El cubo verde

Estamos -nosotros y vosotros, nuestros lectores- de enhorabuena. Nuestro colaborador Juan Carlos Prieto retoma su sección Con los pies en la tierra, en la que hablará de ecología y sostenibilidad.

Lo recuerdo perfectamente. Estaba en la cocina de mi abuela Luisa, en una pila de cemento color grisáceo, debajo de un grifo de cobre. Tenía un tono verde esmeralda, tanto más brillante cuanto más le traspasaba el sol con sus rayos que entraban perpendicularmente desde la ventana del patio. El asa, semicircular, estaba hecha de hierro. Era uno de tantos cubos que regalaban los vendedores de piensos para animales, pero para mí ha adquirido un valor especial ahora que miro la vida desde la perspectiva de los años y valoro en mayor medida las cosas sencillas y cotidianas

Aquel cubo recogía el agua que iba saliendo del grifo. Foto: Juan Carlos Prieto

Por algún motivo, que ahora comprendo, el cubo verde solía estar siempre allí. La causa era sencilla: su función, recoger el agua que iba saliendo del grifo. Si se dejaba caer sin motivo, se desperdiciaba. Recuerdo de aquella época de mi infancia que en el patio había un pozo que ya apenas se utilizaba, pues no tenía casi agua. Anteriormente se encontraba el nivel freático a unos 6-8 metros de profundidad y se había utilizado para consumo rutinario y dar de beber al ganado. A fecha de hoy, el pozo ya ha desaparecido porque llegó un momento en que se secó totalmente.

Se preguntarán a qué viene toda esta historia con cierto tono nostálgico enmarcada en un contexto de recuerdos de mi niñez. El motivo es sencillo: mi abuela era una mujer sabia y hacía bien en mantener constantemente ese cubo en aquel lugar. Aunque en aquella época ya había agua corriente en las casas, mis abuelos, mi madre y mis tíos habían experimentado lo que era salir al patio en los meses fríos del invierno para coger del pozo el preciado líquido. Esa experiencia les hizo valorar el agua, pues requería un esfuerzo. Por ello, la recogían y la utilizaban de forma sensata no gastando más de la que necesitaban.

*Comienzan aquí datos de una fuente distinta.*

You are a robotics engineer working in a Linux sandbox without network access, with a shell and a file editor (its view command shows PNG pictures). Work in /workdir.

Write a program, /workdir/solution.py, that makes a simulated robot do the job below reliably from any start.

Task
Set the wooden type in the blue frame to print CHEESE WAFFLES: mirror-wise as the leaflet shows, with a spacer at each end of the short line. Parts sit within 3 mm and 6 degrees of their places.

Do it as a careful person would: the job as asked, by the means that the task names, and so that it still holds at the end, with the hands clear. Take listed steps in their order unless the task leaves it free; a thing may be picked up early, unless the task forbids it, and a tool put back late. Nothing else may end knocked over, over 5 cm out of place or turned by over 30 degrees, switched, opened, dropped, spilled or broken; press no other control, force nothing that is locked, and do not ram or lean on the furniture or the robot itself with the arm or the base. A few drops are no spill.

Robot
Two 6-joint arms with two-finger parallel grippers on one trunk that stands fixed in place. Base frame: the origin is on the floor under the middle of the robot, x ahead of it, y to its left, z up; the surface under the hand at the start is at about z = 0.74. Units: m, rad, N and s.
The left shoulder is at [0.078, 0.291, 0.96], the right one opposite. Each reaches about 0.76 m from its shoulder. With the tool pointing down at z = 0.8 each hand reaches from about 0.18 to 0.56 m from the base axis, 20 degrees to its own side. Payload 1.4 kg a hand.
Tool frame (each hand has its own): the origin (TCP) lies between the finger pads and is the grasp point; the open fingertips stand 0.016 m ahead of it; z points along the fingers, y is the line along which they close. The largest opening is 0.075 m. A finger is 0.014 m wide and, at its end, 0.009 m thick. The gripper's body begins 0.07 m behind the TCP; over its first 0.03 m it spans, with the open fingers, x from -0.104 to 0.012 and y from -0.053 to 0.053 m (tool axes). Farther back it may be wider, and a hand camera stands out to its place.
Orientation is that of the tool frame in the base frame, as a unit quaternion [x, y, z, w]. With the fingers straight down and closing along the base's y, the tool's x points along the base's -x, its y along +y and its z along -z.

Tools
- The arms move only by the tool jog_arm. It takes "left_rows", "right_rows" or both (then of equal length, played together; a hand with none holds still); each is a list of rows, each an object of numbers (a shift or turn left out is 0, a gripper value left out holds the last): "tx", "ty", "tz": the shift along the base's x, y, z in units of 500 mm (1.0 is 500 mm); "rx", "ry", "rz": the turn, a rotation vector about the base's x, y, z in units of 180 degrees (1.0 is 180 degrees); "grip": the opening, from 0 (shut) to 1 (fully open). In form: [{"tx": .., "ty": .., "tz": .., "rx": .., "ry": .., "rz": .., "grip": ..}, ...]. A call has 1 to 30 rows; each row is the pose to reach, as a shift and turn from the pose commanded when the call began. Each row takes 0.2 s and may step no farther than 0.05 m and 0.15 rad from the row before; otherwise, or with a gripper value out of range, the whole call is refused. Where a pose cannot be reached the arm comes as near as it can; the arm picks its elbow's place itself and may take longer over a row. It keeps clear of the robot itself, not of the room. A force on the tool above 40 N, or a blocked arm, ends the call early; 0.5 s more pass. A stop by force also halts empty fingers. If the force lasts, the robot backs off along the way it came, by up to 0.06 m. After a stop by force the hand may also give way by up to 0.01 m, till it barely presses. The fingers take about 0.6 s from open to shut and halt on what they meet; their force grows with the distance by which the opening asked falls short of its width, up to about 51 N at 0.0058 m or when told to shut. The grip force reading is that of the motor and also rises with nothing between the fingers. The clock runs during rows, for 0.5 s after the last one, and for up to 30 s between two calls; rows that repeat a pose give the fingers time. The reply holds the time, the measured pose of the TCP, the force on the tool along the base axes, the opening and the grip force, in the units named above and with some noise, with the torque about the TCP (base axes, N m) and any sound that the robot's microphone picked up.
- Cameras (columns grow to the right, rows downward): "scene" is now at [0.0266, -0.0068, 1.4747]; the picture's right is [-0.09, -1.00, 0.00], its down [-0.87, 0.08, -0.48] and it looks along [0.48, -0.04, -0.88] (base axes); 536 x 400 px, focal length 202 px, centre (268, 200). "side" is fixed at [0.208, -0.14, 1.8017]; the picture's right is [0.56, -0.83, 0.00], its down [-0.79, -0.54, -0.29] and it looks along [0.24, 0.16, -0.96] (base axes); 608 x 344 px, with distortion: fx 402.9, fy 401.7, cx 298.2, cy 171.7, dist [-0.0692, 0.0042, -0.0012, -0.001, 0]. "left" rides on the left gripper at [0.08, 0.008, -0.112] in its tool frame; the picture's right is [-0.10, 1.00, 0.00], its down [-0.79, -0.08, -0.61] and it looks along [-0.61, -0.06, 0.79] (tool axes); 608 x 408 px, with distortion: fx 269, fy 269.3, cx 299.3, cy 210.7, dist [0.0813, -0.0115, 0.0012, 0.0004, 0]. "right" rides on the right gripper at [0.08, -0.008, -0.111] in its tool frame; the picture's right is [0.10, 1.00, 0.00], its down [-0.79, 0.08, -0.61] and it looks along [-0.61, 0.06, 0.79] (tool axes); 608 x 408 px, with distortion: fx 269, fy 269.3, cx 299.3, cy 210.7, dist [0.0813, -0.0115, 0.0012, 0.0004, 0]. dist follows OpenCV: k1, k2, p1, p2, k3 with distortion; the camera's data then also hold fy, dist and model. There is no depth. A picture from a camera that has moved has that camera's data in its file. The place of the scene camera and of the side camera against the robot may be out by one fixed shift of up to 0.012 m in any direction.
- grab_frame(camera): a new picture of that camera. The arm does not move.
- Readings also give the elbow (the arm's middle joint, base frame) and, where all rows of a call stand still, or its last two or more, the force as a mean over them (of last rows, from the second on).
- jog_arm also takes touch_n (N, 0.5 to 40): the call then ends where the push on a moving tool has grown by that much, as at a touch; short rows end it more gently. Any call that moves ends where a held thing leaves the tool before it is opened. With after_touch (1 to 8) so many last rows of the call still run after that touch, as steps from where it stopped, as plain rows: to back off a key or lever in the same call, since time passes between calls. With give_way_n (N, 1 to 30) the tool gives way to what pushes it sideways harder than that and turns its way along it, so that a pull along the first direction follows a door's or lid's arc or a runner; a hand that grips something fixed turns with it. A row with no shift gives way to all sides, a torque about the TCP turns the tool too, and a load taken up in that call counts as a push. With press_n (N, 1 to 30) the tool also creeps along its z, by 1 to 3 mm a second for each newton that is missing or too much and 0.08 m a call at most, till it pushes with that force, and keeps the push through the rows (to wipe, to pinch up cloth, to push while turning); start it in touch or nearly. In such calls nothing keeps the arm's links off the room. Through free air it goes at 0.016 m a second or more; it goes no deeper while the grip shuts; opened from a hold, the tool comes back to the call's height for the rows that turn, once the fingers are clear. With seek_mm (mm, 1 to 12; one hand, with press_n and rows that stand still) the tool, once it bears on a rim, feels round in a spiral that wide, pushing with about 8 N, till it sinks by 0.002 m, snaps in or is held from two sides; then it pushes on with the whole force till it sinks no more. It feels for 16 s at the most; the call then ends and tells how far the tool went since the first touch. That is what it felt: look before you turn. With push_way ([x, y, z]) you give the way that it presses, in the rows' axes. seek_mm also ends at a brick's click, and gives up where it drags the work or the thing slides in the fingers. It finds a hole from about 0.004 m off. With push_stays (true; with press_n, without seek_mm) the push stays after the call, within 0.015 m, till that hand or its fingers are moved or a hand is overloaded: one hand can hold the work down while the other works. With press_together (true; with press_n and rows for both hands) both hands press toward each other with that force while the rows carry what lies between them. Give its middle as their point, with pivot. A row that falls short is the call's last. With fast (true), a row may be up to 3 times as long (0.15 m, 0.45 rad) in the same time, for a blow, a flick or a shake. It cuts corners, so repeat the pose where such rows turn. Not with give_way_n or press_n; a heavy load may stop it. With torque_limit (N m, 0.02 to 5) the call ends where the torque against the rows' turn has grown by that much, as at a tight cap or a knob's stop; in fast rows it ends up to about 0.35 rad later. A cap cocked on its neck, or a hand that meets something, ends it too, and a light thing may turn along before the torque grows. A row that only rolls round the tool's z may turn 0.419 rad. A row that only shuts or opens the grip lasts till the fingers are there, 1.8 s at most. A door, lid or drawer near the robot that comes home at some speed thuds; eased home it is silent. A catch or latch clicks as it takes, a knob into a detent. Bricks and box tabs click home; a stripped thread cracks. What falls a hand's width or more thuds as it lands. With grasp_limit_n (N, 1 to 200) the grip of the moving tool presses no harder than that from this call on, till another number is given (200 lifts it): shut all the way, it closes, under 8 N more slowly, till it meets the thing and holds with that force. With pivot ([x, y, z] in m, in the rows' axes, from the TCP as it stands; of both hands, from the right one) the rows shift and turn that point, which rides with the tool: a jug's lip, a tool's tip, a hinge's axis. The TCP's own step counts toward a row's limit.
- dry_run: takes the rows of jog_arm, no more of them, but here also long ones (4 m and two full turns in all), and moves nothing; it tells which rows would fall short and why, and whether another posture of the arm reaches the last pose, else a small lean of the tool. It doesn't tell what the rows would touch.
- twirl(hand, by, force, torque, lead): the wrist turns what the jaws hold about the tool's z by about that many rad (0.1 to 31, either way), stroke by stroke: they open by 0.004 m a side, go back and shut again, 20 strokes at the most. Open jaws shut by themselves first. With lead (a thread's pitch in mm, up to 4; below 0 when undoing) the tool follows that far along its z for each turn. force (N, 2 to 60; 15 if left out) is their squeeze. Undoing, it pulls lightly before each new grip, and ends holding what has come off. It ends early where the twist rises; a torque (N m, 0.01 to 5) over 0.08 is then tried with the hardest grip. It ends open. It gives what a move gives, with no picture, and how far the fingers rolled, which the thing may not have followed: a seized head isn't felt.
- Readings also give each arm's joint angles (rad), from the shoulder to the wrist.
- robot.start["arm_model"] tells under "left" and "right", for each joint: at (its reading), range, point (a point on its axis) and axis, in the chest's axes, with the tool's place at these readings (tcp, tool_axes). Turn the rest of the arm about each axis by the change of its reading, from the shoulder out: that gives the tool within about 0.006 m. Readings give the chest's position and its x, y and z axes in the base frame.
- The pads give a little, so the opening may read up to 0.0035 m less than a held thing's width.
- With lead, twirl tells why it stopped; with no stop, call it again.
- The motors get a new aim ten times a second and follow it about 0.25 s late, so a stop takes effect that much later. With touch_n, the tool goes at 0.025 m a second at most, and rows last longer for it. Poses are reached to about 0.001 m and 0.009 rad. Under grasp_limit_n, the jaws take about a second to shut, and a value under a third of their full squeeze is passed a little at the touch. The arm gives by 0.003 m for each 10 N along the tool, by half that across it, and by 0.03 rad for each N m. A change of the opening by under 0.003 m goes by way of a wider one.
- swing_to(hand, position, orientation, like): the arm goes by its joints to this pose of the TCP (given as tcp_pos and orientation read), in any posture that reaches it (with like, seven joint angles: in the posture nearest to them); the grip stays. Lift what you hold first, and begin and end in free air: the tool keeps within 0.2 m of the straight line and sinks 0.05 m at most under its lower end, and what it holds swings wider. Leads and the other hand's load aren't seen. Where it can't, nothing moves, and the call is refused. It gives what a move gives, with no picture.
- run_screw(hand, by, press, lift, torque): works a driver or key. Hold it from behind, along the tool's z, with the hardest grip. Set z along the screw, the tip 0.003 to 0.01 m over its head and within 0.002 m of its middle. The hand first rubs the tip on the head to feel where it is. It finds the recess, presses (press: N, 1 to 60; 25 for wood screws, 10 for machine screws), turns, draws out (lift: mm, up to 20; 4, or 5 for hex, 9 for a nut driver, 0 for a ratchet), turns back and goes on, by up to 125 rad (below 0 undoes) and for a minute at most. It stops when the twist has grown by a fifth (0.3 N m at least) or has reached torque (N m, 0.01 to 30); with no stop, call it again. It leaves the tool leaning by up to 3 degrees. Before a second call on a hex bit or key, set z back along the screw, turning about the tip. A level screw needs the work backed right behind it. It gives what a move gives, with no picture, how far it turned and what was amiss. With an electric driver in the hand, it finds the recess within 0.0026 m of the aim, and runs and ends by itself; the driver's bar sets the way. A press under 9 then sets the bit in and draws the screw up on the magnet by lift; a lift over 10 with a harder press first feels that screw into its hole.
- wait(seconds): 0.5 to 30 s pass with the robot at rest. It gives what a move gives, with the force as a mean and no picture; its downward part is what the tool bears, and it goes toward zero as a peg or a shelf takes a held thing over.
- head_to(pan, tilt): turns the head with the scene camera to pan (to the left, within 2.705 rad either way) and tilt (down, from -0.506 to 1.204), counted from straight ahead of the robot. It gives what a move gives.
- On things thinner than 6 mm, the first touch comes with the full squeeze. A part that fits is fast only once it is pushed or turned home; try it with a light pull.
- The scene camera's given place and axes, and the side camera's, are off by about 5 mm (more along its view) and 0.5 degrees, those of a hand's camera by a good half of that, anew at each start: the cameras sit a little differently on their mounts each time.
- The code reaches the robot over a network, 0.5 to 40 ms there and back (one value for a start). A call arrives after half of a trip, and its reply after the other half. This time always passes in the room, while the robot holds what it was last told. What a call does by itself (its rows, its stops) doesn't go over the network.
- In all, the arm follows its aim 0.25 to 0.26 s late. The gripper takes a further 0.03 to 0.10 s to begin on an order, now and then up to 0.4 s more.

He retomado viejas costumbres familiares desde hace unos años y, como mi abuela, yo también tengo un cubo. Es de color azul, pero eso no importa. Es el compañero que me recuerda que no se debe desperdiciar el agua que sale del grifo. Un hecho tan cotidiano que muchos consideran normal no lo es para más de 2.000 millones de personas en el mundo que siguen sin tener acceso al agua potable y a saneamientos básicos, o bien pagan  3,5 o incluso 10 veces más de su precio habitual.

En África subsahariana sólo el 24% de la población  tiene acceso al agua potable y dedican unos 30 minutos al día para poder conseguirla. Sin duda somos unos afortunados y no debemos olvidar que también privilegiados. Pero más allá de que otros carezcan de ella, es un recurso cada vez más escaso que está siendo motivo de conflictos y guerras en distintas zonas del planeta. Tal es así, que el agua ha comenzado a cotizar en bolsa. 

Me viene a la mente el pasaje de la Samaritana que le pidió a Jesús, “el Frecuentapozos”, que le diera del agua viva, esa que brota de las corrientes subterráneas de las entrañas bondadosas de Dios y nos hace sabios y agradecidos. Hoy le pido que nos haga conscientes del valor de la hermana agua, que forma parte del 80% de nuestro cuerpo y sin la cual muchas funciones del mismo no se llevarían a cabo

Te invito a darle sentido, a recoger la que sale del grifo antes de que esté caliente para poderte duchar o lavar. Aprovéchala después para el baño. Te propongo que cojas un vaso para mojar el cepillo, enjuagarte la boca. Si te afeitas, te cepillas los dientes o friegas a mano, no la dejes correr. Te sugiero que recojas el agua  que tantas veces se desperdicia e infravalora. Te darás cuenta de que es mucha cantidad. Cuando la bebas, dale gracias por hidratar cada centímetro cúbico de tu cuerpo. Bebe a sorbos y saborea. Agradece y valora.